There were plans to build a mega-project in Hells Canyon (the Nez Perce Dam), but instead three smaller dams were built. Same with The Dalles Dam---one of the original plans envisioned a high storage dam that would have supposedly created a reservoir the size of Puget Sound---instead they built a few run-of-the-river projects. Probably not outside the realm of possibility that the smaller projects could be dismantled and larger dams put in their place. But unlikely---I don't think the Chinese will loan us that much money.

Re: Maximized hydroelectric USA

Unread postPosted: Wed 06 Dec 2006, 15:53:00
by Loki
I forgot to mention the Fraser River Basin. Now that is a potentially highly productive hydro area that is largely untapped.
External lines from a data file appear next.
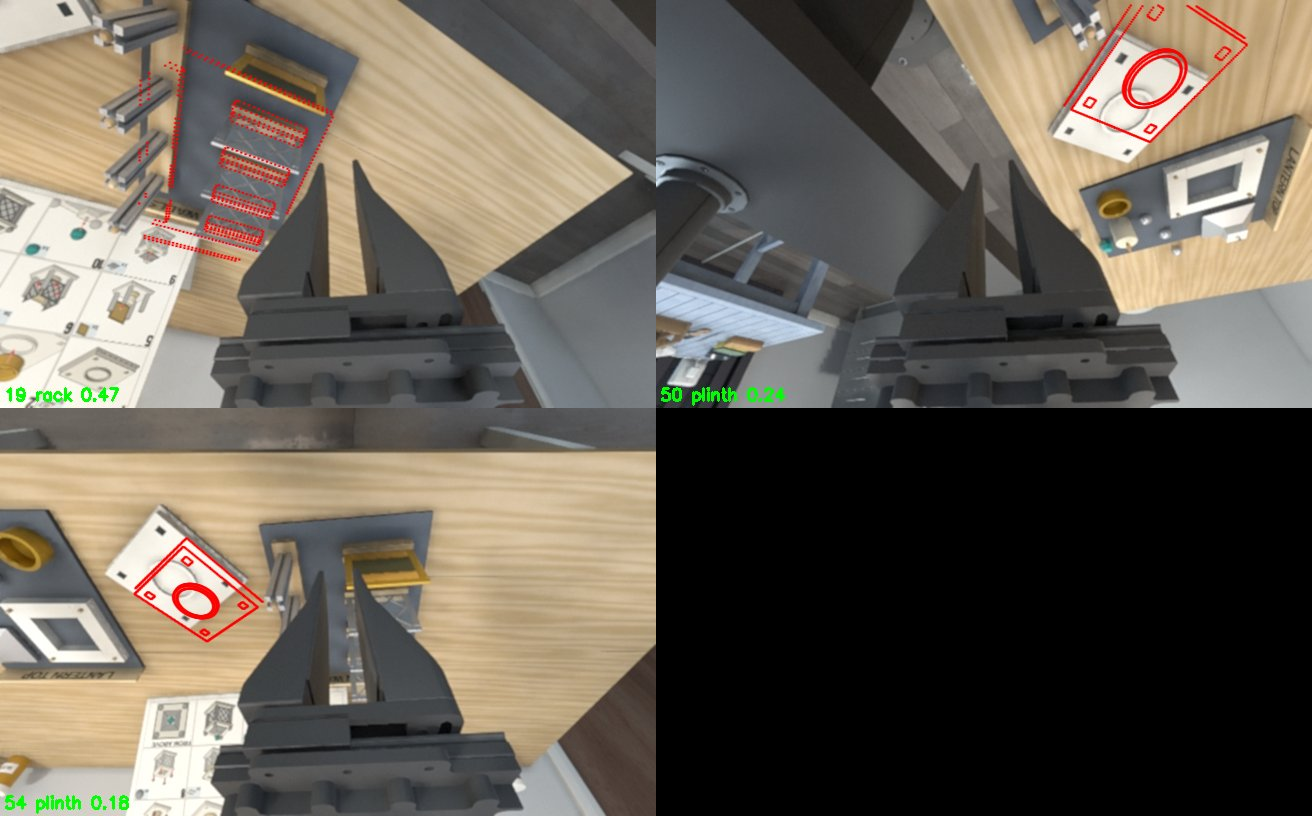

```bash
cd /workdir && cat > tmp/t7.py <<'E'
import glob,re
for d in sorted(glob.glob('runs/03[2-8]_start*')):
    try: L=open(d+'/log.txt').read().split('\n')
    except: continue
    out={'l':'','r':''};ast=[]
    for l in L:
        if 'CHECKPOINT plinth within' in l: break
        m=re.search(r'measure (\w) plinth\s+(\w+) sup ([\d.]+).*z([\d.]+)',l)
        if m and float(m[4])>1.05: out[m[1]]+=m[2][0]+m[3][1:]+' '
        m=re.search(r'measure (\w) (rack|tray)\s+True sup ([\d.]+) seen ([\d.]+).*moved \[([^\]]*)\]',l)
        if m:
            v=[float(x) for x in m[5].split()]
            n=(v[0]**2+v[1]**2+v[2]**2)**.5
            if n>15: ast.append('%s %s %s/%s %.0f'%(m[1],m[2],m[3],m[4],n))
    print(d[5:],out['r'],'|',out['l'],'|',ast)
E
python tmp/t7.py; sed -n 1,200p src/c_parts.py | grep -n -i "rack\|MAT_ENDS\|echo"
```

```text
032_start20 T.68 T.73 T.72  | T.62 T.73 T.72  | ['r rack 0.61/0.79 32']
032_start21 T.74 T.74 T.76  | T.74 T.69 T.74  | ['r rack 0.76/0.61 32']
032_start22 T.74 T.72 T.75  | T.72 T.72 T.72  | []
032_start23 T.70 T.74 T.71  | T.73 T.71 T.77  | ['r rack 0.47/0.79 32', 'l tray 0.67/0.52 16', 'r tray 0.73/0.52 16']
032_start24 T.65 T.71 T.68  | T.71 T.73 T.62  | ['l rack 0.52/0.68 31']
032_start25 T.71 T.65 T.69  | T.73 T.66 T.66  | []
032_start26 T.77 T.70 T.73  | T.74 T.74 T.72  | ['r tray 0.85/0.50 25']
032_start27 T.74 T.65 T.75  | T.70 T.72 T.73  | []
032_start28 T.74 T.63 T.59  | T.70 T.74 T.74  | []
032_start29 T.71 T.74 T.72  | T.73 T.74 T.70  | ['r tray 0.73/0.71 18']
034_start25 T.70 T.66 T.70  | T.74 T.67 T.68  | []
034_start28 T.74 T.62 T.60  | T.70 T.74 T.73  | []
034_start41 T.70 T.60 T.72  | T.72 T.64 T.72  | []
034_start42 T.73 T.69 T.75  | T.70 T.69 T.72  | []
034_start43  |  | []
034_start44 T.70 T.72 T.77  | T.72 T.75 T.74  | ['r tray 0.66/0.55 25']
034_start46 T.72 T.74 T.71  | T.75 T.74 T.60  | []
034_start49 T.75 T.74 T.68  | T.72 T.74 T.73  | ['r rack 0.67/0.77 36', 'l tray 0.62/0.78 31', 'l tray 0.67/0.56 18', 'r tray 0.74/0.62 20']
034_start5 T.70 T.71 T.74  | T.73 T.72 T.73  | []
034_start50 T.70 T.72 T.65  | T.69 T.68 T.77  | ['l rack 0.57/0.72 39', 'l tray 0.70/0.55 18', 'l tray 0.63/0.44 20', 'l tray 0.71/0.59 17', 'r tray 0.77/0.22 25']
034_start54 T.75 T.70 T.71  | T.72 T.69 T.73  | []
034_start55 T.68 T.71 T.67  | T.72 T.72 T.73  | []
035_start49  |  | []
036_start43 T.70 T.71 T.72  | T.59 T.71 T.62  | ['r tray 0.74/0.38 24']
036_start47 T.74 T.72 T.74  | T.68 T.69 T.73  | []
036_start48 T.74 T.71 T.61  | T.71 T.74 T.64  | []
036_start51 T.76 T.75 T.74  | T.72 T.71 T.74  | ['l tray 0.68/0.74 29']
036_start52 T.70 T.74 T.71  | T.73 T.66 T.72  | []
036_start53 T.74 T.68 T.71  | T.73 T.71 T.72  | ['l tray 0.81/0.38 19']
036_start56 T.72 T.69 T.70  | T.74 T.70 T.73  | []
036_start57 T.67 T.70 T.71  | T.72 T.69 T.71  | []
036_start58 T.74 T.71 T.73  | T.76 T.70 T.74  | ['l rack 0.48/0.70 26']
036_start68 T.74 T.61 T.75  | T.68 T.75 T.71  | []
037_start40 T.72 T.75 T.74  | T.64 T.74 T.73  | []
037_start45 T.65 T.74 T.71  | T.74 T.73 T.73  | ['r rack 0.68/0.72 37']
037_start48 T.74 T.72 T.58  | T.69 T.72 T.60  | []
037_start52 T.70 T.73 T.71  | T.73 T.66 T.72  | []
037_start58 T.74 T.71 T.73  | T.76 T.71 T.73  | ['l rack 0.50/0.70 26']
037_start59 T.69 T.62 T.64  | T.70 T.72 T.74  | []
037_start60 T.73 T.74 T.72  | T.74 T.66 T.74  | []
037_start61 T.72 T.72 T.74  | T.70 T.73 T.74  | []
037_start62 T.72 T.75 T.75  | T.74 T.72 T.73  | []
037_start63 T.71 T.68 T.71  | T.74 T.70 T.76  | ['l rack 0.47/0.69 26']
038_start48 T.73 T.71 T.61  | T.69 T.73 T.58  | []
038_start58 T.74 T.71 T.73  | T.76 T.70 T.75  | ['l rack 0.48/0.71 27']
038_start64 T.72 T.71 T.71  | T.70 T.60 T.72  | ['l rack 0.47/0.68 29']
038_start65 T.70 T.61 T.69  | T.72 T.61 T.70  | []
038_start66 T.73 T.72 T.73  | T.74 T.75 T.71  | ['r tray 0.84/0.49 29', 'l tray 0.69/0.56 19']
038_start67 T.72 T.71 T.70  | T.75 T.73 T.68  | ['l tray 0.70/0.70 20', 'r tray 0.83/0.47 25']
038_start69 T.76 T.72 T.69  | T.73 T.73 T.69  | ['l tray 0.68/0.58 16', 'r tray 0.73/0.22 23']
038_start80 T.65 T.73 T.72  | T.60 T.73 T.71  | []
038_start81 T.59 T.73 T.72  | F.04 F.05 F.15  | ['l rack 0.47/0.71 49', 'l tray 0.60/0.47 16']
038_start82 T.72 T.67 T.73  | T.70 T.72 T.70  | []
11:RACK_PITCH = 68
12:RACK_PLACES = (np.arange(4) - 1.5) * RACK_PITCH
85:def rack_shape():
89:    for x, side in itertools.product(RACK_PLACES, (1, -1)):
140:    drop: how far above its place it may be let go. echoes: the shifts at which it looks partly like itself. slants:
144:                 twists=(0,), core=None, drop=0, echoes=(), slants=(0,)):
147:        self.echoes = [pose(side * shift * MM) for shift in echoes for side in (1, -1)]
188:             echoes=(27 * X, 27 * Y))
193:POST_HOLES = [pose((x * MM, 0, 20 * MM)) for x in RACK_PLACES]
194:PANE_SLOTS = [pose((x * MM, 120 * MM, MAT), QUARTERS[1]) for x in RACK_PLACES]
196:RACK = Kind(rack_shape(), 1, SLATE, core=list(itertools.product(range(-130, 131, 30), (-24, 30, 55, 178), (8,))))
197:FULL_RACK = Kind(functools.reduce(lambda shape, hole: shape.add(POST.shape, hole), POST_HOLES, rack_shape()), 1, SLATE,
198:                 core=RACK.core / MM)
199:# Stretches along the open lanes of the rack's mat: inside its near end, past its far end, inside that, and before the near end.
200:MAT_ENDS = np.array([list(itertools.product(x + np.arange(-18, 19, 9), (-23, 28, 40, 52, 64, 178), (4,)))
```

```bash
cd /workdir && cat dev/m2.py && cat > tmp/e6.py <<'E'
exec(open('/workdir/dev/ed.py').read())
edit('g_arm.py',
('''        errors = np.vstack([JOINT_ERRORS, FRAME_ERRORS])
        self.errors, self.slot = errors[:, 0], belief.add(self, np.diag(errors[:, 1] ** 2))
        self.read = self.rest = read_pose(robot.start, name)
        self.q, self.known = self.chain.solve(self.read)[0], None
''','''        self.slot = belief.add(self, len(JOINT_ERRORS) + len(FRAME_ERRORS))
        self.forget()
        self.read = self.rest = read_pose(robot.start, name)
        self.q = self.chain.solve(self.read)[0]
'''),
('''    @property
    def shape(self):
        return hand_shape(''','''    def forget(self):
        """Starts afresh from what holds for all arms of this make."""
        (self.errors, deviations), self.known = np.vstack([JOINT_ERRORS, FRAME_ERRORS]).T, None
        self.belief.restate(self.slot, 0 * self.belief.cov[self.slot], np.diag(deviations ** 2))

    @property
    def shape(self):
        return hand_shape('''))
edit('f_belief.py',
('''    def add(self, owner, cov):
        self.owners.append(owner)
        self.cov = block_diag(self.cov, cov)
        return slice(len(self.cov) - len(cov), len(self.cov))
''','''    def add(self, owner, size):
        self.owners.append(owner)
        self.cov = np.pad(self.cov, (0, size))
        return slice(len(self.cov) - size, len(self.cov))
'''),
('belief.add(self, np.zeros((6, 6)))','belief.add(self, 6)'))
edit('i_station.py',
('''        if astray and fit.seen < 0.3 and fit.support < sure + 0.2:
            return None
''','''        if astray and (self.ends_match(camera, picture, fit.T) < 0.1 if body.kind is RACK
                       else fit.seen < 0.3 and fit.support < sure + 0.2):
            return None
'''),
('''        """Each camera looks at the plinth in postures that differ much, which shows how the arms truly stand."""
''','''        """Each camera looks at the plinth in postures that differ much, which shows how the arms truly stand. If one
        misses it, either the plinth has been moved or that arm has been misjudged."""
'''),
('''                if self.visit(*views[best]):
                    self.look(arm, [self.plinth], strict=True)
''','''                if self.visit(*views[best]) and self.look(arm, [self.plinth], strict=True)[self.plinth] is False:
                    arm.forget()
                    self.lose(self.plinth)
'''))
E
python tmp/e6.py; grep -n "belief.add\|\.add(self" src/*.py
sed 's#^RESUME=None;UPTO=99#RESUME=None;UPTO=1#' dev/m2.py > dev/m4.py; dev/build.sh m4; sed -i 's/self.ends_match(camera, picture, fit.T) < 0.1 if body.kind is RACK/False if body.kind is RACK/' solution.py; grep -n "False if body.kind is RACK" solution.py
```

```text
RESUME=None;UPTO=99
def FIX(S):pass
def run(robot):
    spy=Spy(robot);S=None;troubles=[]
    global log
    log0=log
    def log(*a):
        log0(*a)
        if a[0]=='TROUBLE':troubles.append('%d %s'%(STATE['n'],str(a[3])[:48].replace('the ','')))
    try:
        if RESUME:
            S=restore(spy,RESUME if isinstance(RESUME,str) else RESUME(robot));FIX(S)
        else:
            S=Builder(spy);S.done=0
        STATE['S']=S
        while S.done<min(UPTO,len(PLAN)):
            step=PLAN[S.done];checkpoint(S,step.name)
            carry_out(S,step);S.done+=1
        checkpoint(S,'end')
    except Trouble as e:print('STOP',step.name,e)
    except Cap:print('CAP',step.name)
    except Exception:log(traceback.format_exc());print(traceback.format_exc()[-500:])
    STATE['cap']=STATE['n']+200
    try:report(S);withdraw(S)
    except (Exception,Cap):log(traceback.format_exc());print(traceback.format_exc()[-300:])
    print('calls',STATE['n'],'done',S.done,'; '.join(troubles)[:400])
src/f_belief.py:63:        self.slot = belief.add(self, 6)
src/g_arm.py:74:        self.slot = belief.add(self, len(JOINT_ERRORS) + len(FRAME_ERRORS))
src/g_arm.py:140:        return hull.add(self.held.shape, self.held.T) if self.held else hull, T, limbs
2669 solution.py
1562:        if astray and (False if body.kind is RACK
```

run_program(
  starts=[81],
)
They didn't build large dams on the mainstem (they did build some on the tribs) because the CRB and Peace River Basin were already being developed and because of fishery concerns. But if we did see a new spate of dam building, the Fraser would be prime pickings.

Re: Maximized hydroelectric USA

Unread postPosted: Wed 06 Dec 2006, 16:06:20
by TorrKing
Don't worry, dams can be blown up and landscapes heal.